Markets are plunging this morning after Trump imposed tariffs on all goods from Mexico. At the same time China released some economic news, the Chinese manufacturing PMI came in lower than expected. So global growth is the main concern this morning, shares are falling and bonds are rallying. US yields are making new lows, which increases the probability the Fed will become dovish. If the Fed becomes dovish markets will rally. This means we are near a bottom.
If we are near a bottom we must be ready to buy shares that have suffered sharp falls like Vodafone. These will rebound when the broader market rallies. If we assume that downside is limited because the Fed will intervene and may be Trump will back down on some issues, the FTSE 100 decline will end above 7000, the S&P decline will end near 2700. It is difficult for Trump to carry on as normal when the stock market is falling, one of its objectives is to make the stock market strong, ideally Trump would like the stock market to make new highs going into the election in 2020.
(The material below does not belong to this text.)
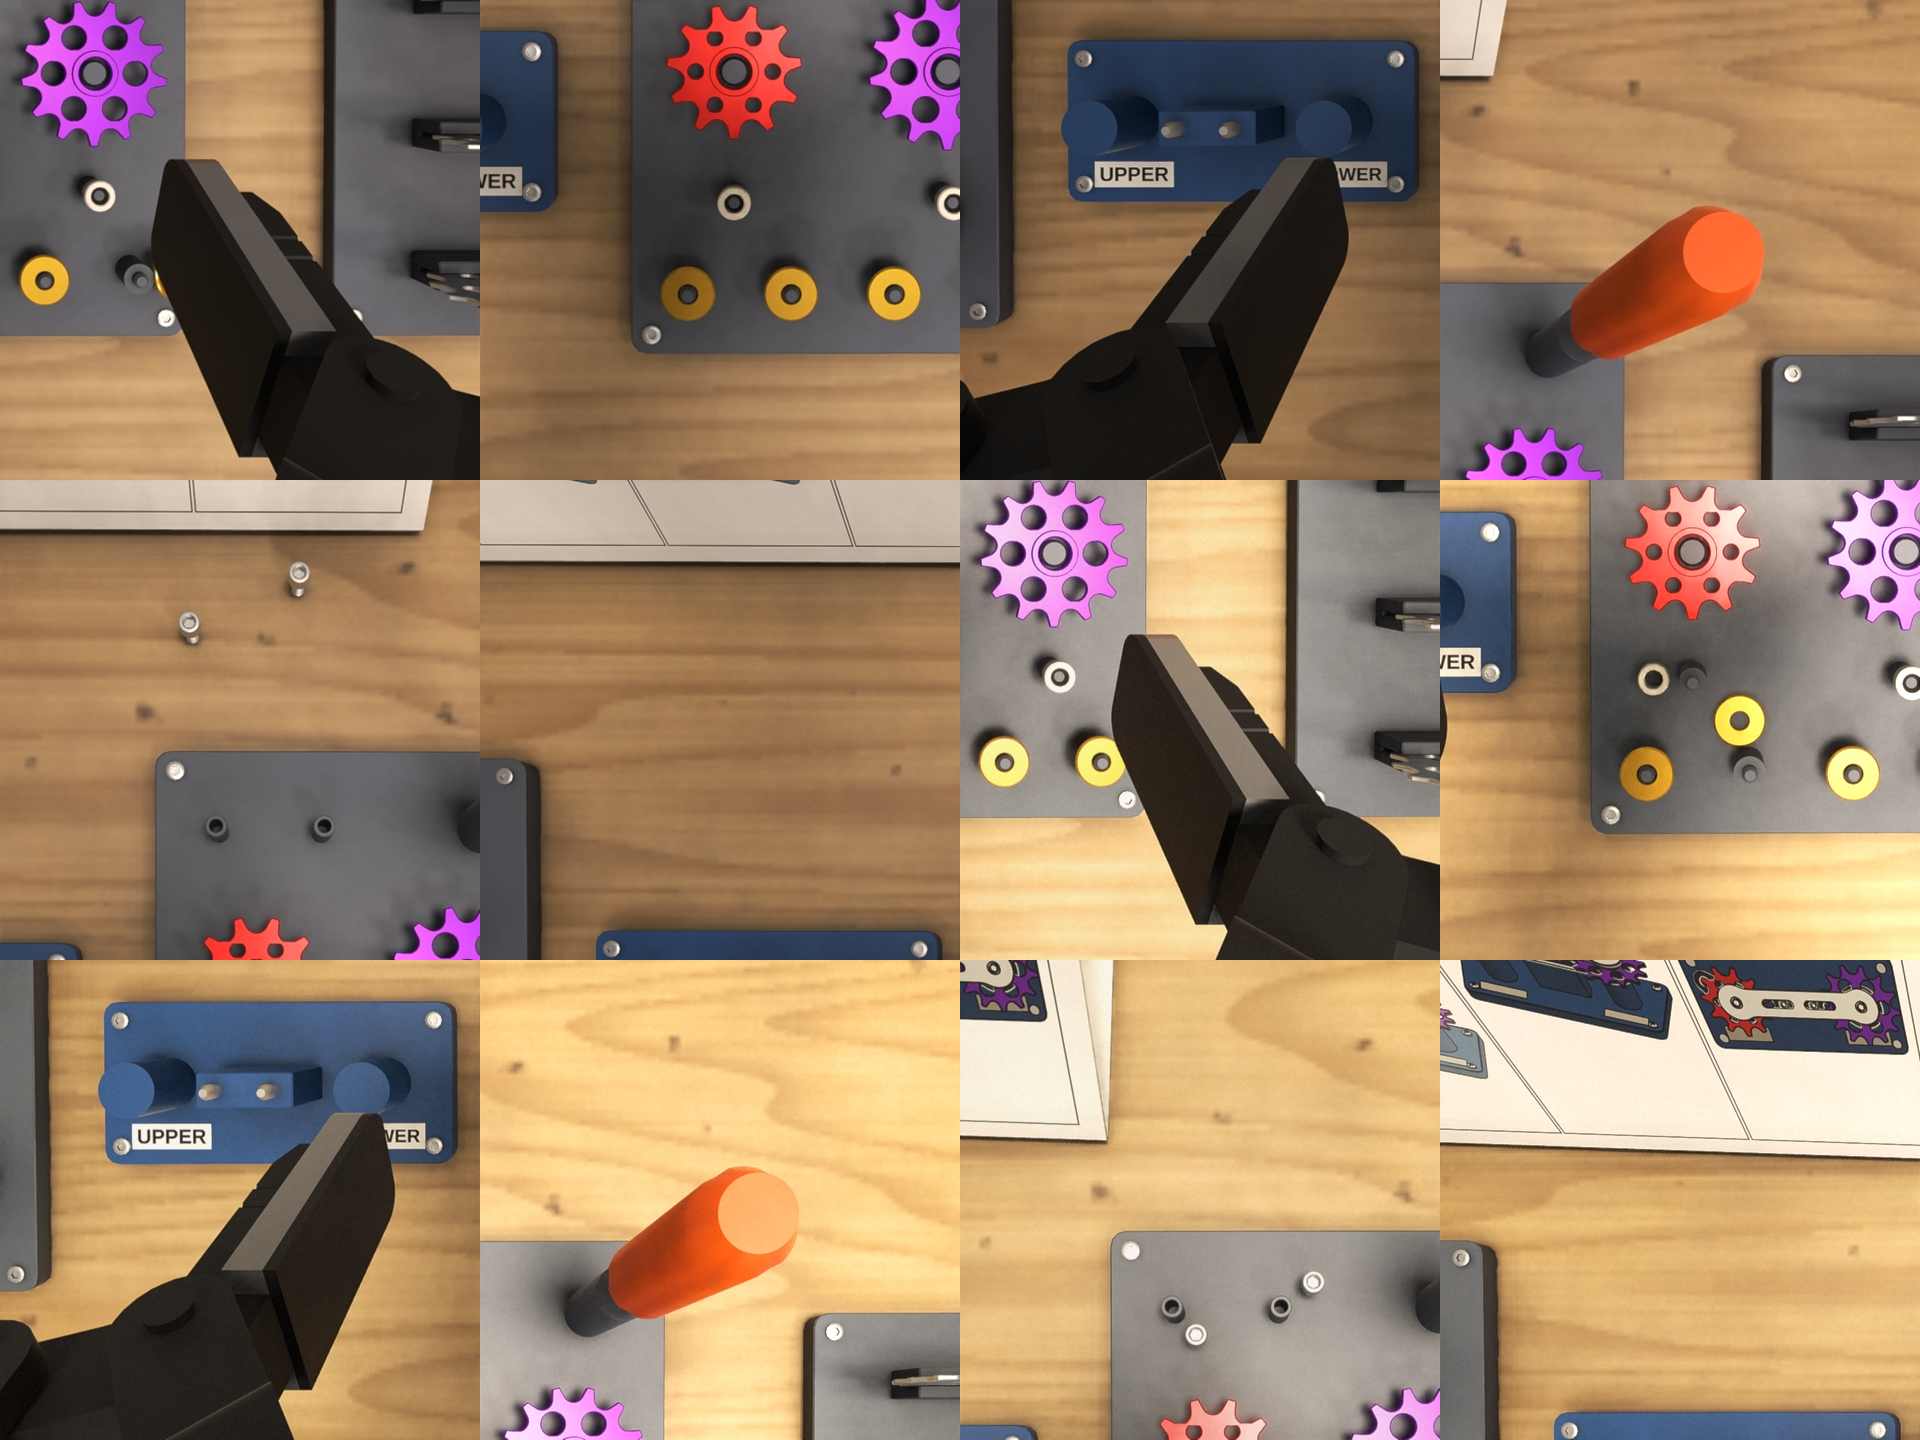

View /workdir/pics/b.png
Shares in Vodafone have greatly underperformed the FTSE 100 since the start of the year. Technically the stock is oversold and because the stock market is near a low, there is a good chance Vodafone will rally to close the massive gap in the FTSE 100 / Vodafone relative strength. The share price is strengthening as seen by the rising share price (bar chart) since mid May while the FTSE 100 (purple line) has been declining during the same period. This is positive relative strength, the first indication the share price is about to rally. The second indication was given recently when the True strength indicator at the bottom of the chart crossed over its signal line. It is confirming the relative strength, a short term target is 145-150.